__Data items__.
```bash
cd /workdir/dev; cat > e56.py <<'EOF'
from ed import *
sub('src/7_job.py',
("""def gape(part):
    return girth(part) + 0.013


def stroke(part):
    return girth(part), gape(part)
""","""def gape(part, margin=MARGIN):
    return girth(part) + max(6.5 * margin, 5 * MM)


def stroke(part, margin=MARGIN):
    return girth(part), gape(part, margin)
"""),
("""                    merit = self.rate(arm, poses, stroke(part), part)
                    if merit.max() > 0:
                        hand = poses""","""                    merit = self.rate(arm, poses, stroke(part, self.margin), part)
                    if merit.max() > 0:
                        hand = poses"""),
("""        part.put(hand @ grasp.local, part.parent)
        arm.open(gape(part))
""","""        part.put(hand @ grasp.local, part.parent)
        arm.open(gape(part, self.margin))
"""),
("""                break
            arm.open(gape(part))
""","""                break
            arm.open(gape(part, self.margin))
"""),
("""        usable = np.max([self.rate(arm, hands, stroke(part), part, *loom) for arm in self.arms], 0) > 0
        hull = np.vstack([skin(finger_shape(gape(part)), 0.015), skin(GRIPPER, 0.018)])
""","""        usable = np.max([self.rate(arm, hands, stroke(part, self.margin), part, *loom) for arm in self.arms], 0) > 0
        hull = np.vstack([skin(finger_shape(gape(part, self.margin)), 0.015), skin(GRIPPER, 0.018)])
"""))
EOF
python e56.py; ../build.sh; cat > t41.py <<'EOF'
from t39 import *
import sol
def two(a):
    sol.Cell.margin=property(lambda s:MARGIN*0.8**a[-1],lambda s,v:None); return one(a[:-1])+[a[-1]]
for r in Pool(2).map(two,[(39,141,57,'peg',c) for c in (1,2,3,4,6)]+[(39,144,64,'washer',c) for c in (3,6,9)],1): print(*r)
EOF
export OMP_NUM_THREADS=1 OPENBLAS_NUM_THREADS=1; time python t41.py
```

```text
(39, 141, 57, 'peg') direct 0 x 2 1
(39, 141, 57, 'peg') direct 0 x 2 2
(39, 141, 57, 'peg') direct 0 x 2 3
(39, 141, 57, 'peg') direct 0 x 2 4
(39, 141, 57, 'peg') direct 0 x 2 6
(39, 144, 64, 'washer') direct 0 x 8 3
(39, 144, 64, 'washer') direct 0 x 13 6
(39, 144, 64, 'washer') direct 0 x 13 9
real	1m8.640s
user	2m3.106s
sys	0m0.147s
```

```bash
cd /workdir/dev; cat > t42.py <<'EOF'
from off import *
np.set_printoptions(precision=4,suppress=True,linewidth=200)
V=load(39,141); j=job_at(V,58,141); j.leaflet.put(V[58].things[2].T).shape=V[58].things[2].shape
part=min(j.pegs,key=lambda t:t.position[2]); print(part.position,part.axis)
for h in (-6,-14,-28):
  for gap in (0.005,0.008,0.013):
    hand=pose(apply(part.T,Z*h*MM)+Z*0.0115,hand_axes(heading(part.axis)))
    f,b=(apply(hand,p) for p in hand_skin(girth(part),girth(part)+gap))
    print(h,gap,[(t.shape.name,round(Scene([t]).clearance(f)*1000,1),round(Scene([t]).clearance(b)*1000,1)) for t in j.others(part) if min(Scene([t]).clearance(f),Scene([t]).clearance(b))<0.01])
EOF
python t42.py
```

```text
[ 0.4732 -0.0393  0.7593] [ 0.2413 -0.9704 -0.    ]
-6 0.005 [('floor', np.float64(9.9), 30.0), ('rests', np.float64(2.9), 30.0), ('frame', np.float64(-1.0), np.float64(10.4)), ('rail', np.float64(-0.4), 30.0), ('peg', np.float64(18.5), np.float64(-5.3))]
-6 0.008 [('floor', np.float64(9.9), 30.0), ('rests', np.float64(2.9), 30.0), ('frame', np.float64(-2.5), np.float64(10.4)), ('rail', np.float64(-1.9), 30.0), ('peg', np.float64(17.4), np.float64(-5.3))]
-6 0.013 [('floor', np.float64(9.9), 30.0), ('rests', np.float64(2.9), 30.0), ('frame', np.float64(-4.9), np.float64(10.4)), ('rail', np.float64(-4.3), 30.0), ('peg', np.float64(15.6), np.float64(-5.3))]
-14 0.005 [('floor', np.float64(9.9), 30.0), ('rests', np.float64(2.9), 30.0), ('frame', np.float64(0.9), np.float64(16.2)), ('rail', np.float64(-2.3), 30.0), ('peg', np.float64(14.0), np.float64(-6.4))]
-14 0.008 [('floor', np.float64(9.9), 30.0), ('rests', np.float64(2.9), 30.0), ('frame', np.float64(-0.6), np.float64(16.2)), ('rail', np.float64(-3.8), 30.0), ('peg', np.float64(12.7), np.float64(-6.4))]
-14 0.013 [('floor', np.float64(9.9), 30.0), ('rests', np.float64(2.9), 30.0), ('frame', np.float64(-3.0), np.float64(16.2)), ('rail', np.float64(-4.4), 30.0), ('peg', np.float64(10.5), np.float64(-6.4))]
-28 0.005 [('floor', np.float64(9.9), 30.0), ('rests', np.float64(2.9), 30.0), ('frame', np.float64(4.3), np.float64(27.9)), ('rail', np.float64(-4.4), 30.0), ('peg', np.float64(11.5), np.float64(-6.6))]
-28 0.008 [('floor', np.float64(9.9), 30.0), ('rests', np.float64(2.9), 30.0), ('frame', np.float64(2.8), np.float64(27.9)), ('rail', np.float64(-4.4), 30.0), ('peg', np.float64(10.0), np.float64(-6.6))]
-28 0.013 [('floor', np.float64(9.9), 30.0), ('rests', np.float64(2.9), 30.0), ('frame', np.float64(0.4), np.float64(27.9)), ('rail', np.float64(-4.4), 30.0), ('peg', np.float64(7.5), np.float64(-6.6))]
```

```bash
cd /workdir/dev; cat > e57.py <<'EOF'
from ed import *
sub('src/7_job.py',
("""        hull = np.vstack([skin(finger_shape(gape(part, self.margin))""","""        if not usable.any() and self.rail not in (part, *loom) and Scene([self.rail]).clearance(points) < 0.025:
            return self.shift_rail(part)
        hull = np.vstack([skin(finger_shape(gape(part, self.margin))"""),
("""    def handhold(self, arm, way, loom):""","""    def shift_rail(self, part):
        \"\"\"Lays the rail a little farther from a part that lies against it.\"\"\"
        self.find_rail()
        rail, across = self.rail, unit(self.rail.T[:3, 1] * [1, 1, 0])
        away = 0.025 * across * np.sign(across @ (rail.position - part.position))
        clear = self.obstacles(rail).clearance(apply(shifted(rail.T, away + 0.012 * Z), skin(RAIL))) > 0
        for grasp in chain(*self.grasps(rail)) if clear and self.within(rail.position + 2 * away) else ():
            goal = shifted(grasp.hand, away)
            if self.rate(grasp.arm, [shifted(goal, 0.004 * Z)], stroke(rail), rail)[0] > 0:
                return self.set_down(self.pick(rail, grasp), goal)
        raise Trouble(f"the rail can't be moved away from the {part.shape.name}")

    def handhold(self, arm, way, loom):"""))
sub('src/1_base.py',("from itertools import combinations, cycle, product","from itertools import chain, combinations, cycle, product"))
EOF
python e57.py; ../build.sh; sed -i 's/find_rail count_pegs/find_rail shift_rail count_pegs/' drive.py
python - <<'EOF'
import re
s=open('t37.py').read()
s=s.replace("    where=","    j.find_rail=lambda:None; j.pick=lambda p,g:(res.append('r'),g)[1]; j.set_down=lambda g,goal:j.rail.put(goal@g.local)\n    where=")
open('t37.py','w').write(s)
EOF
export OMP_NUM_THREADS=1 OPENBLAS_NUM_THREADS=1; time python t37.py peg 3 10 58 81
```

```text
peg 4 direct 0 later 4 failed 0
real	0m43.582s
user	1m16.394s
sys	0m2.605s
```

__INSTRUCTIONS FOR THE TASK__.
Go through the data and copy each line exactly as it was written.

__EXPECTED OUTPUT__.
```bash
cd /workdir/dev; cat > e56.py <<'EOF'
from ed import *
sub('src/7_job.py',
("""def gape(part):
    return girth(part) + 0.013


def stroke(part):
    return girth(part), gape(part)
""","""def gape(part, margin=MARGIN):
    return girth(part) + max(6.5 * margin, 5 * MM)


def stroke(part, margin=MARGIN):
    return girth(part), gape(part, margin)
"""),
("""                    merit = self.rate(arm, poses, stroke(part), part)
                    if merit.max() > 0:
                        hand = poses""","""                    merit = self.rate(arm, poses, stroke(part, self.margin), part)
                    if merit.max() > 0:
                        hand = poses"""),
("""        part.put(hand @ grasp.local, part.parent)
        arm.open(gape(part))
""","""        part.put(hand @ grasp.local, part.parent)
        arm.open(gape(part, self.margin))
"""),
("""                break
            arm.open(gape(part))
""","""                break
            arm.open(gape(part, self.margin))
"""),
("""        usable = np.max([self.rate(arm, hands, stroke(part), part, *loom) for arm in self.arms], 0) > 0
        hull = np.vstack([skin(finger_shape(gape(part)), 0.015), skin(GRIPPER, 0.018)])
""","""        usable = np.max([self.rate(arm, hands, stroke(part, self.margin), part, *loom) for arm in self.arms], 0) > 0
        hull = np.vstack([skin(finger_shape(gape(part, self.margin)), 0.015), skin(GRIPPER, 0.018)])
"""))
EOF
python e56.py; ../build.sh; cat > t41.py <<'EOF'
from t39 import *
import sol
def two(a):
    sol.Cell.margin=property(lambda s:MARGIN*0.8**a[-1],lambda s,v:None); return one(a[:-1])+[a[-1]]
for r in Pool(2).map(two,[(39,141,57,'peg',c) for c in (1,2,3,4,6)]+[(39,144,64,'washer',c) for c in (3,6,9)],1): print(*r)
EOF
export OMP_NUM_THREADS=1 OPENBLAS_NUM_THREADS=1; time python t41.py
```

```text
(39, 141, 57, 'peg') direct 0 x 2 1
(39, 141, 57, 'peg') direct 0 x 2 2
(39, 141, 57, 'peg') direct 0 x 2 3
(39, 141, 57, 'peg') direct 0 x 2 4
(39, 141, 57, 'peg') direct 0 x 2 6
(39, 144, 64, 'washer') direct 0 x 8 3
(39, 144, 64, 'washer') direct 0 x 13 6
(39, 144, 64, 'washer') direct 0 x 13 9
real	1m8.640s
user	2m3.106s
sys	0m0.147s
```

```bash
cd /workdir/dev; cat > t42.py <<'EOF'
from off import *
np.set_printoptions(precision=4,suppress=True,linewidth=200)
V=load(39,141); j=job_at(V,58,141); j.leaflet.put(V[58].things[2].T).shape=V[58].things[2].shape
part=min(j.pegs,key=lambda t:t.position[2]); print(part.position,part.axis)
for h in (-6,-14,-28):
  for gap in (0.005,0.008,0.013):
    hand=pose(apply(part.T,Z*h*MM)+Z*0.0115,hand_axes(heading(part.axis)))
    f,b=(apply(hand,p) for p in hand_skin(girth(part),girth(part)+gap))
    print(h,gap,[(t.shape.name,round(Scene([t]).clearance(f)*1000,1),round(Scene([t]).clearance(b)*1000,1)) for t in j.others(part) if min(Scene([t]).clearance(f),Scene([t]).clearance(b))<0.01])
EOF
python t42.py
```

```text
[ 0.4732 -0.0393  0.7593] [ 0.2413 -0.9704 -0.    ]
-6 0.005 [('floor', np.float64(9.9), 30.0), ('rests', np.float64(2.9), 30.0), ('frame', np.float64(-1.0), np.float64(10.4)), ('rail', np.float64(-0.4), 30.0), ('peg', np.float64(18.5), np.float64(-5.3))]
-6 0.008 [('floor', np.float64(9.9), 30.0), ('rests', np.float64(2.9), 30.0), ('frame', np.float64(-2.5), np.float64(10.4)), ('rail', np.float64(-1.9), 30.0), ('peg', np.float64(17.4), np.float64(-5.3))]
-6 0.013 [('floor', np.float64(9.9), 30.0), ('rests', np.float64(2.9), 30.0), ('frame', np.float64(-4.9), np.float64(10.4)), ('rail', np.float64(-4.3), 30.0), ('peg', np.float64(15.6), np.float64(-5.3))]
-14 0.005 [('floor', np.float64(9.9), 30.0), ('rests', np.float64(2.9), 30.0), ('frame', np.float64(0.9), np.float64(16.2)), ('rail', np.float64(-2.3), 30.0), ('peg', np.float64(14.0), np.float64(-6.4))]
-14 0.008 [('floor', np.float64(9.9), 30.0), ('rests', np.float64(2.9), 30.0), ('frame', np.float64(-0.6), np.float64(16.2)), ('rail', np.float64(-3.8), 30.0), ('peg', np.float64(12.7), np.float64(-6.4))]
-14 0.013 [('floor', np.float64(9.9), 30.0), ('rests', np.float64(2.9), 30.0), ('frame', np.float64(-3.0), np.float64(16.2)), ('rail', np.float64(-4.4), 30.0), ('peg', np.float64(10.5), np.float64(-6.4))]
-28 0.005 [('floor', np.float64(9.9), 30.0), ('rests', np.float64(2.9), 30.0), ('frame', np.float64(4.3), np.float64(27.9)), ('rail', np.float64(-4.4), 30.0), ('peg', np.float64(11.5), np.float64(-6.6))]
-28 0.008 [('floor', np.float64(9.9), 30.0), ('rests', np.float64(2.9), 30.0), ('frame', np.float64(2.8), np.float64(27.9)), ('rail', np.float64(-4.4), 30.0), ('peg', np.float64(10.0), np.float64(-6.6))]
-28 0.013 [('floor', np.float64(9.9), 30.0), ('rests', np.float64(2.9), 30.0), ('frame', np.float64(0.4), np.float64(27.9)), ('rail', np.float64(-4.4), 30.0), ('peg', np.float64(7.5), np.float64(-6.6))]
```

```bash
cd /workdir/dev; cat > e57.py <<'EOF'
from ed import *
sub('src/7_job.py',
("""        hull = np.vstack([skin(finger_shape(gape(part, self.margin))""","""        if not usable.any() and self.rail not in (part, *loom) and Scene([self.rail]).clearance(points) < 0.025:
            return self.shift_rail(part)
        hull = np.vstack([skin(finger_shape(gape(part, self.margin))"""),
("""    def handhold(self, arm, way, loom):""","""    def shift_rail(self, part):
        \"\"\"Lays the rail a little farther from a part that lies against it.\"\"\"
        self.find_rail()
        rail, across = self.rail, unit(self.rail.T[:3, 1] * [1, 1, 0])
        away = 0.025 * across * np.sign(across @ (rail.position - part.position))
        clear = self.obstacles(rail).clearance(apply(shifted(rail.T, away + 0.012 * Z), skin(RAIL))) > 0
        for grasp in chain(*self.grasps(rail)) if clear and self.within(rail.position + 2 * away) else ():
            goal = shifted(grasp.hand, away)
            if self.rate(grasp.arm, [shifted(goal, 0.004 * Z)], stroke(rail), rail)[0] > 0:
                return self.set_down(self.pick(rail, grasp), goal)
        raise Trouble(f"the rail can't be moved away from the {part.shape.name}")

    def handhold(self, arm, way, loom):"""))
sub('src/1_base.py',("from itertools import combinations, cycle, product","from itertools import chain, combinations, cycle, product"))
EOF
python e57.py; ../build.sh; sed -i 's/find_rail count_pegs/find_rail shift_rail count_pegs/' drive.py
python - <<'EOF'
import re
s=open('t37.py').read()
s=s.replace("    where=","    j.find_rail=lambda:None; j.pick=lambda p,g:(res.append('r'),g)[1]; j.set_down=lambda g,goal:j.rail.put(goal@g.local)\n    where=")
open('t37.py','w').write(s)
EOF
export OMP_NUM_THREADS=1 OPENBLAS_NUM_THREADS=1; time python t37.py peg 3 10 58 81
```

```text
peg 4 direct 0 later 4 failed 0
real	0m43.582s
user	1m16.394s
sys	0m2.605s
```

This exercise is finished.